I know nothing about it in the US, but in the UK it would be their business once he started and they set him up on payroll. You could still argue none of their business, 'can only harm you' in negotiating salary of course - and in a large enough org the same people would never know, but otherwise could be a short-lived deception and maybe you'd feel weird about that once colleagues.
In the US, it's asked but I learned a while ago to dodge the question if they ask. If they're genuinely unsure, that tends to be a red flag. If they have a number in mind, we just negotiate and see if we can't come to a common understanding. I say that with the understanding that negotiating isn't something that comes easy for a lot of folks. I personally have found it an extremely useful skill over the years.
Different markets will bear different negotiation tactics. California, for example, made it illegal for a potential employer to ask a candidate this information.
I meant that, negotiation aside, here it literally is their business (via form P45) in setting you up on payroll. (Unless you time it or take a break such that the new job is your only one since 6 April, i.e. in the current tax year.)
Thinking about it - I do know/can infer a little about the US - everyone does (or has someone do) their own taxes there, so it's not needed. The purpose of this in the UK is that the second employer within a tax year can set up the new employee correctly so tax isn't underpaid as a result of ignoring the previous income.
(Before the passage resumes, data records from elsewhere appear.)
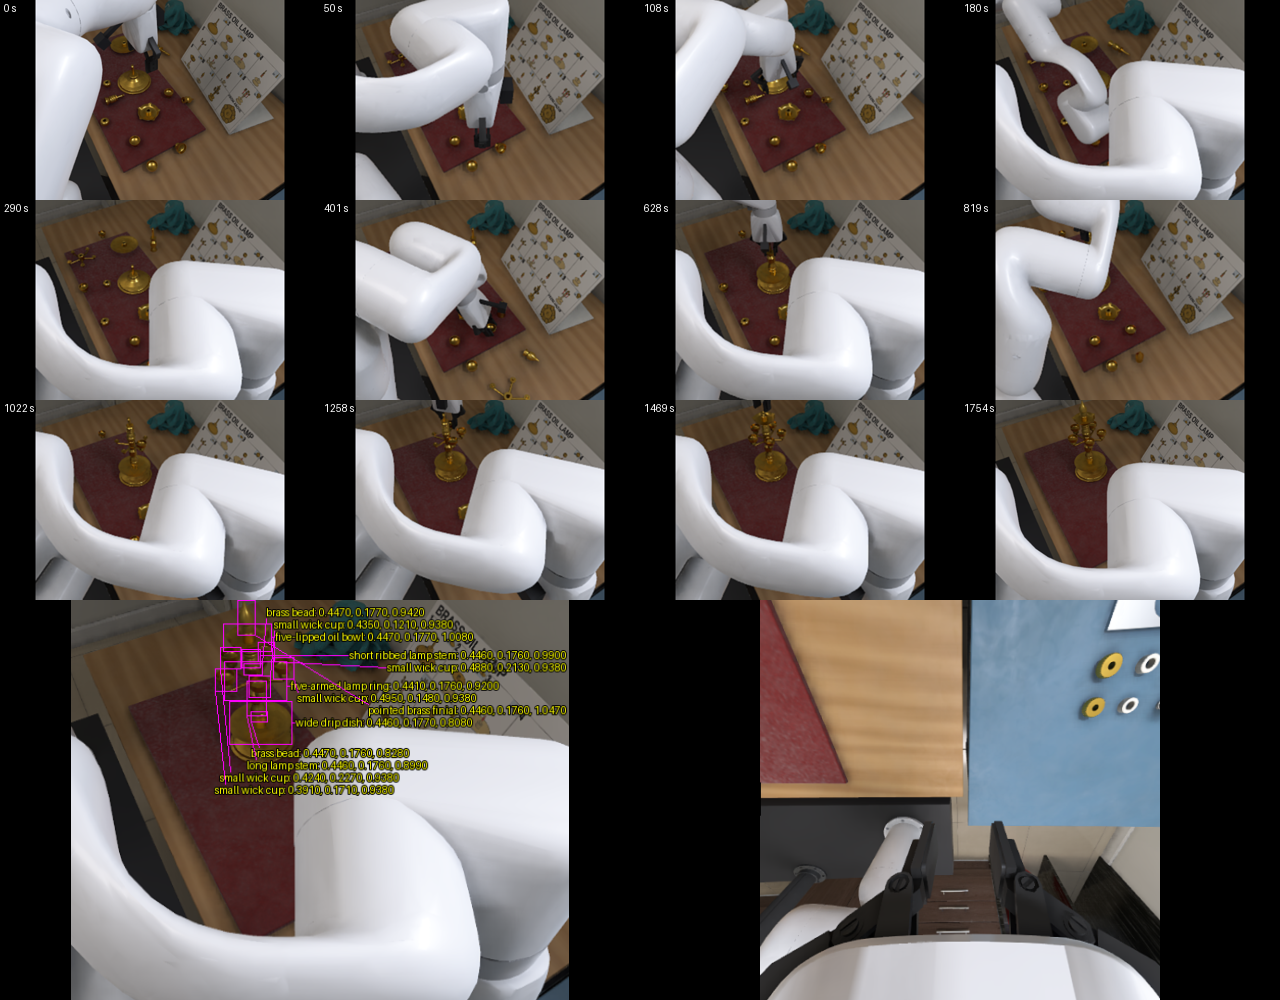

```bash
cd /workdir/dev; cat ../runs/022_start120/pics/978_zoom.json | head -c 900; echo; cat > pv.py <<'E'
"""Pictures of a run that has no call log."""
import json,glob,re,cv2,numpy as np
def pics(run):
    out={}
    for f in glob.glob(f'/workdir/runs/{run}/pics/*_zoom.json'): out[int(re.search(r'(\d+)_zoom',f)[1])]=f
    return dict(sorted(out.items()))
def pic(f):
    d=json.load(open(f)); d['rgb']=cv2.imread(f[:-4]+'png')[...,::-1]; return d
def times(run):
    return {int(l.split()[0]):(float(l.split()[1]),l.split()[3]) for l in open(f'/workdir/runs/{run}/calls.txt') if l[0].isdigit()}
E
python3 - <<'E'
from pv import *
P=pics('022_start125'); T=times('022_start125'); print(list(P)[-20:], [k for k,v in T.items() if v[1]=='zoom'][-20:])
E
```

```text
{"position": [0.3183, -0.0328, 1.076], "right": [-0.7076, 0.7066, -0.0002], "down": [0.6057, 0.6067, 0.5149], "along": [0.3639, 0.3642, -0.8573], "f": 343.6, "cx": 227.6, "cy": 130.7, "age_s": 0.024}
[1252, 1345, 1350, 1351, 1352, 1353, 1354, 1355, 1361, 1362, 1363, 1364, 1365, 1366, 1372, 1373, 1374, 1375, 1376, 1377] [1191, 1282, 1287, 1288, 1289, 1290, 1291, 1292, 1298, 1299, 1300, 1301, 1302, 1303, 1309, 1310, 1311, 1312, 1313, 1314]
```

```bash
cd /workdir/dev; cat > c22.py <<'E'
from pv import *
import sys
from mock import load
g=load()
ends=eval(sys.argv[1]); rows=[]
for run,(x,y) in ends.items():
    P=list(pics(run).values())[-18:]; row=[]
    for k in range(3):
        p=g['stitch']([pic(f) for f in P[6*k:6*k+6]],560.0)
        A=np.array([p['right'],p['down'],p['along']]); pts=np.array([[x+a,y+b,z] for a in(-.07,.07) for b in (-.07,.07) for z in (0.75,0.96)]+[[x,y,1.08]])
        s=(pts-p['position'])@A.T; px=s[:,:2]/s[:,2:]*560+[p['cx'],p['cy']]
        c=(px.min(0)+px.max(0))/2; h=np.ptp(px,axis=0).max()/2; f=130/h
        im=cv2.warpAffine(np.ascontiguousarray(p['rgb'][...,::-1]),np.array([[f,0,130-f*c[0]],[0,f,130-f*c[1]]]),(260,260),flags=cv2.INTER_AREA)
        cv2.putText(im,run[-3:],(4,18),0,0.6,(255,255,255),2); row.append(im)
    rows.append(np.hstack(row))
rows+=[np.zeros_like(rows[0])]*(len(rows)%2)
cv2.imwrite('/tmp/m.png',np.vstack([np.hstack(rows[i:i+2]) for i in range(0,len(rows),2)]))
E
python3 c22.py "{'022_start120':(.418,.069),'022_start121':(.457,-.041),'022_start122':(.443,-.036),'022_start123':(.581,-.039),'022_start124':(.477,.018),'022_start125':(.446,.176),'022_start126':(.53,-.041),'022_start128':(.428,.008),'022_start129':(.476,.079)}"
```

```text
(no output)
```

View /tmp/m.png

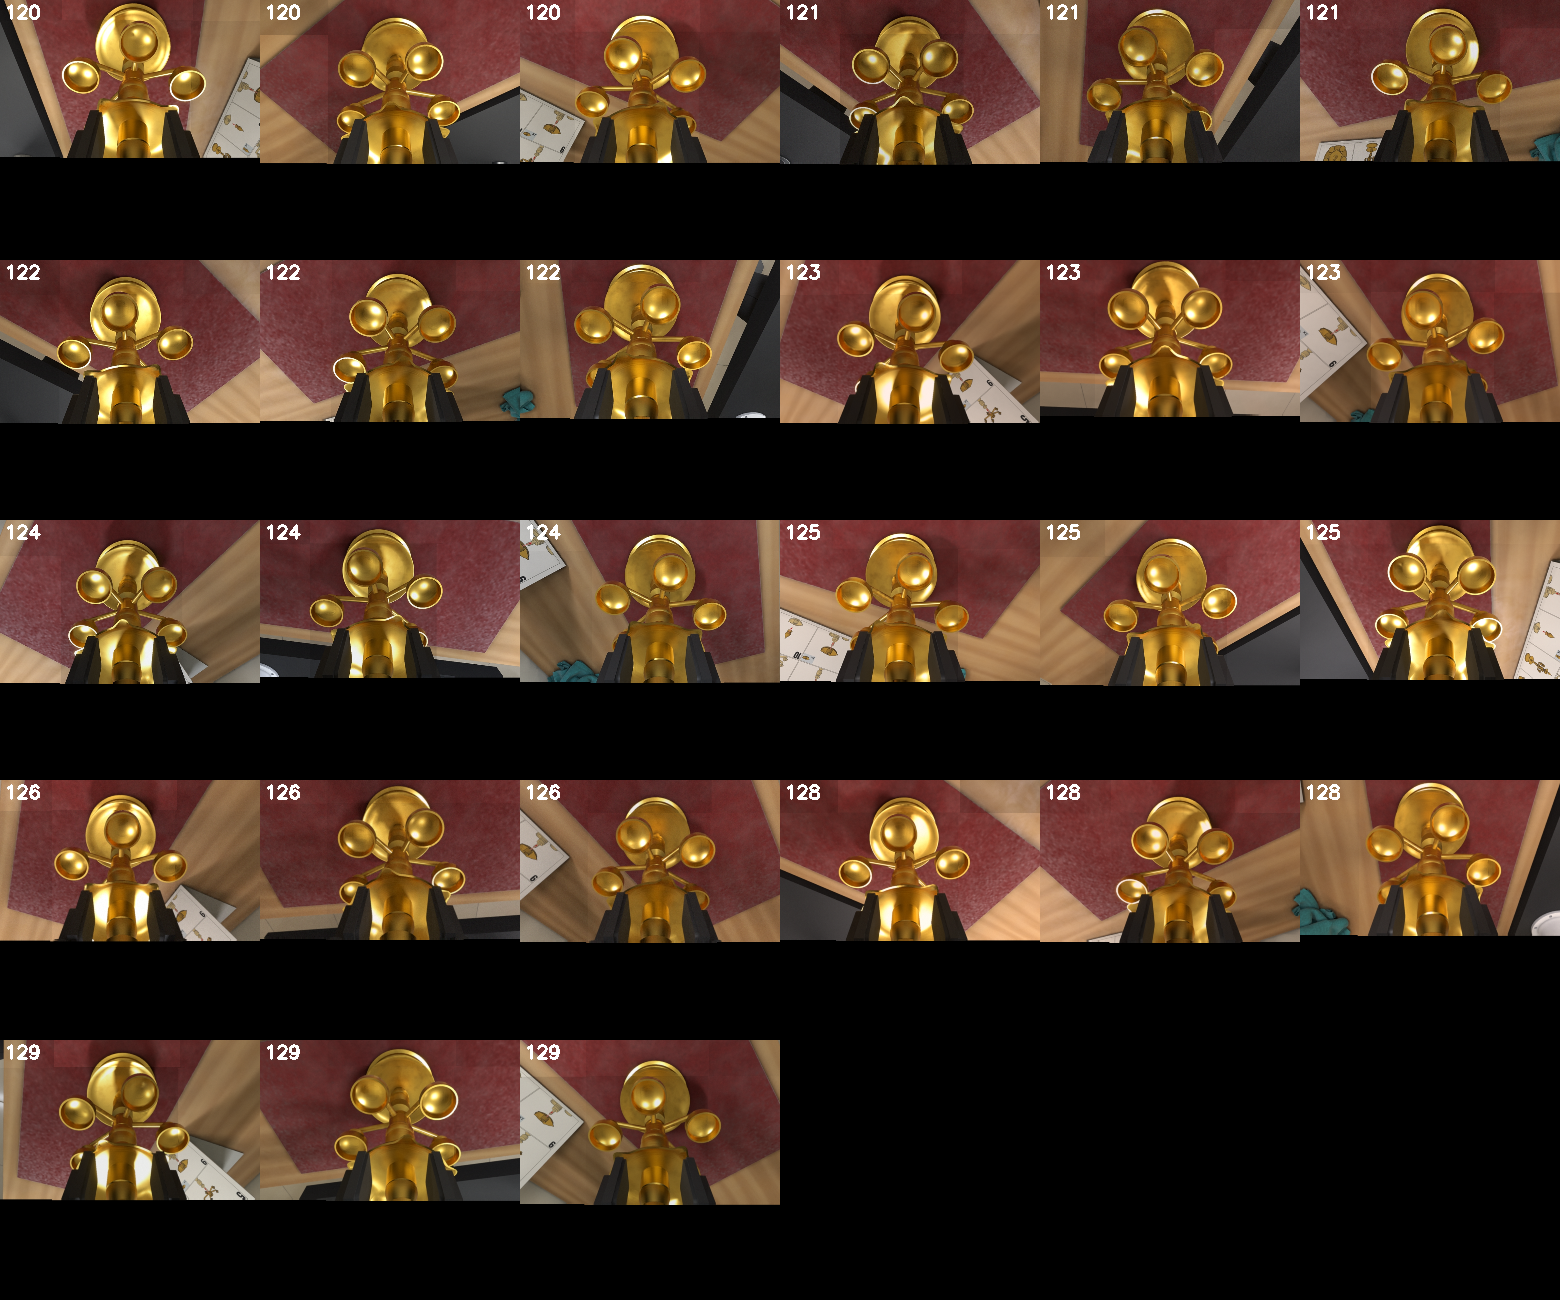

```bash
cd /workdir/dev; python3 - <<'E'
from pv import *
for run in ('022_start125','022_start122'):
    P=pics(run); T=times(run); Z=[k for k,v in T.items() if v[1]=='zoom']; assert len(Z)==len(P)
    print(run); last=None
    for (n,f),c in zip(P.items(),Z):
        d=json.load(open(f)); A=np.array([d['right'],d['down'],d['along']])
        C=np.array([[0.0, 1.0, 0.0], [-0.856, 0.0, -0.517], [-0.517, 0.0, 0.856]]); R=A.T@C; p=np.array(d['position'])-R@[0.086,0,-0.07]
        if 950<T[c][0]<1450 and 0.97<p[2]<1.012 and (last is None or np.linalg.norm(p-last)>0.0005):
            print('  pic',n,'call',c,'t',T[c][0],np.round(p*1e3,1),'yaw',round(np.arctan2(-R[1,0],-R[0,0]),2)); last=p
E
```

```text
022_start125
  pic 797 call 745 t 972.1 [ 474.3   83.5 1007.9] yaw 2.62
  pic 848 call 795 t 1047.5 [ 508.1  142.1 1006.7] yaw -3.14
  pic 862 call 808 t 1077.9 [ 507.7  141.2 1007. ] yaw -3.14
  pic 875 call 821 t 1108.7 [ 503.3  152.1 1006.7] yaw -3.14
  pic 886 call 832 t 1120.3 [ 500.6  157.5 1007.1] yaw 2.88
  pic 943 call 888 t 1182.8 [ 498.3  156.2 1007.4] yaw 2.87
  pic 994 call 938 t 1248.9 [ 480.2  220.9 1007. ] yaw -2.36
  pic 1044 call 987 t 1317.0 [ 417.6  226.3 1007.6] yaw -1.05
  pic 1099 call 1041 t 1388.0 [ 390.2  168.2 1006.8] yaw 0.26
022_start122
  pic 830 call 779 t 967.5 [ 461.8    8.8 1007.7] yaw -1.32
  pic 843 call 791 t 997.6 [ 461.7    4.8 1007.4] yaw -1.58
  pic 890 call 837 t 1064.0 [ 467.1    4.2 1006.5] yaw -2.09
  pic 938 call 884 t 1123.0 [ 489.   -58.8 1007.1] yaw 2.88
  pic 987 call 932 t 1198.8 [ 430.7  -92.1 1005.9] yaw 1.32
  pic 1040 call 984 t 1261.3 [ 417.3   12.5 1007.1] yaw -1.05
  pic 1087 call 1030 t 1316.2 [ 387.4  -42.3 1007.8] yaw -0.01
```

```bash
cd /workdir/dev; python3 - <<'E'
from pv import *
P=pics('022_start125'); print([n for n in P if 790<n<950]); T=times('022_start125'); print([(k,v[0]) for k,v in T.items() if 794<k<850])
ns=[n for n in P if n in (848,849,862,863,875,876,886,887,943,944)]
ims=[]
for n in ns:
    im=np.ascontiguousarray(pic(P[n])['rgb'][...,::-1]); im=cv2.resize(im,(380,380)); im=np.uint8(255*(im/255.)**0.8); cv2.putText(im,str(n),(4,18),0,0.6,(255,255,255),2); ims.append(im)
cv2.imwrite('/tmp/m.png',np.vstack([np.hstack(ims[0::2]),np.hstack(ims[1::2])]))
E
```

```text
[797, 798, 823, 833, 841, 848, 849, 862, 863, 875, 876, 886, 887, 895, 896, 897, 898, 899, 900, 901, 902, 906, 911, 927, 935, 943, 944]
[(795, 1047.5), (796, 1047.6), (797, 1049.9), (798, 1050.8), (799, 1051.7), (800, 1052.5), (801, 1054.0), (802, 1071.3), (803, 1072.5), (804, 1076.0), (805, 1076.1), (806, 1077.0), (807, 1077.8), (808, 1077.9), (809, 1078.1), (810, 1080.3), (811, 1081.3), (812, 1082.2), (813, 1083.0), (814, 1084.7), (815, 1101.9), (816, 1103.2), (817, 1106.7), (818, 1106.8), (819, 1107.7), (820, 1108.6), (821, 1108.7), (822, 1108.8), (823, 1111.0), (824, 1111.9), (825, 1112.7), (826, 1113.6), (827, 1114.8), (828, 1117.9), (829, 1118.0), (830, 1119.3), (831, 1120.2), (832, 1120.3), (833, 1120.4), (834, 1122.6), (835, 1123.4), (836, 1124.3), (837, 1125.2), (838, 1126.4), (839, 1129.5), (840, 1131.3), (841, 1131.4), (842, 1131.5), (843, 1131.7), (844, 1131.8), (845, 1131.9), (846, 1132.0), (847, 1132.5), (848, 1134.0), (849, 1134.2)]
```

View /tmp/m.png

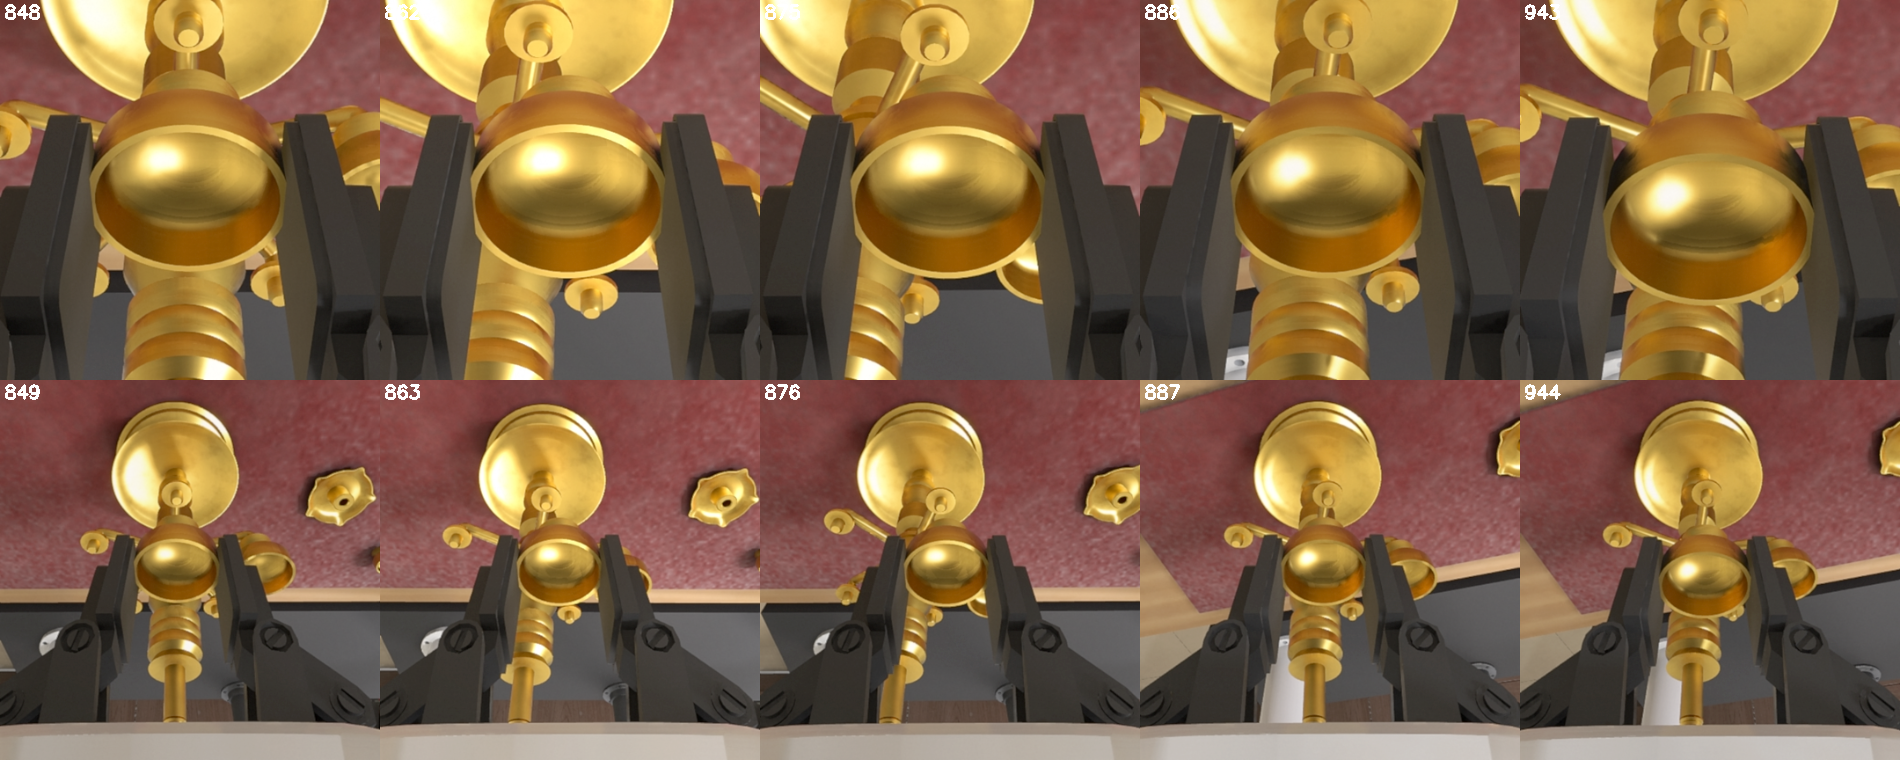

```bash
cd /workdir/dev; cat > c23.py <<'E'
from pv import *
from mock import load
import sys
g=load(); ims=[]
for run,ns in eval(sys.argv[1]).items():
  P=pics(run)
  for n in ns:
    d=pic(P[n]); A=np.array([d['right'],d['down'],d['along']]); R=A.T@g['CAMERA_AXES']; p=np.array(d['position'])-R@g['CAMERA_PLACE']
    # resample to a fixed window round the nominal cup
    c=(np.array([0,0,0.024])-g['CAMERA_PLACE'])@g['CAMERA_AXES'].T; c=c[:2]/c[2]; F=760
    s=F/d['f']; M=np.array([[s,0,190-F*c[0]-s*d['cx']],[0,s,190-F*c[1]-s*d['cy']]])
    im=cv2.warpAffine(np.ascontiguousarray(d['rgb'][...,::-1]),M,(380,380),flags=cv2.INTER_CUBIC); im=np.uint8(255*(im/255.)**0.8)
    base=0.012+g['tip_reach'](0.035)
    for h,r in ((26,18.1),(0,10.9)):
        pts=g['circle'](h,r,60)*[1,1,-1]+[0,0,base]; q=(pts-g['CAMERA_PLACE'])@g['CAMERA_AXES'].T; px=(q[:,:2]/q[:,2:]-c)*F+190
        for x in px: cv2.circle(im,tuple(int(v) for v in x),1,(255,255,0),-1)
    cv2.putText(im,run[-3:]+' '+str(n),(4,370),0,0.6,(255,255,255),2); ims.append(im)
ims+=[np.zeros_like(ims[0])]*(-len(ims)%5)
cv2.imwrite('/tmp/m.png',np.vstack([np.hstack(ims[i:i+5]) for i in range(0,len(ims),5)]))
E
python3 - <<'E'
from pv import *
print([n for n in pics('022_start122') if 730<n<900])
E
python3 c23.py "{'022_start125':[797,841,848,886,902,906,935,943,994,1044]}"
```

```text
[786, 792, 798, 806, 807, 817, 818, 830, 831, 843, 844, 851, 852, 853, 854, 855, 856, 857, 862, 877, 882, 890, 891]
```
(PAYE - Pay As You Earn - income tax, national insurance contributions, and student loan repayments are handled by employer. People only 'do taxes' (self-assessment) here if self-employed, have capital gains over the allowance or sale price over the reportable amount, etc. extra curricular stuff like that that, especially because of allowances before the tax kicks in, most people don't need to. I would guess the most common reason is pension contributions made with post-tax money (employer's pension scheme is of course paid into primarily through payroll, not that) for those earning enough to have a higher marginal rate of income tax - you get the basic rate back on contributions automatically, since everyone pays it, but any extra requires self- assessment.)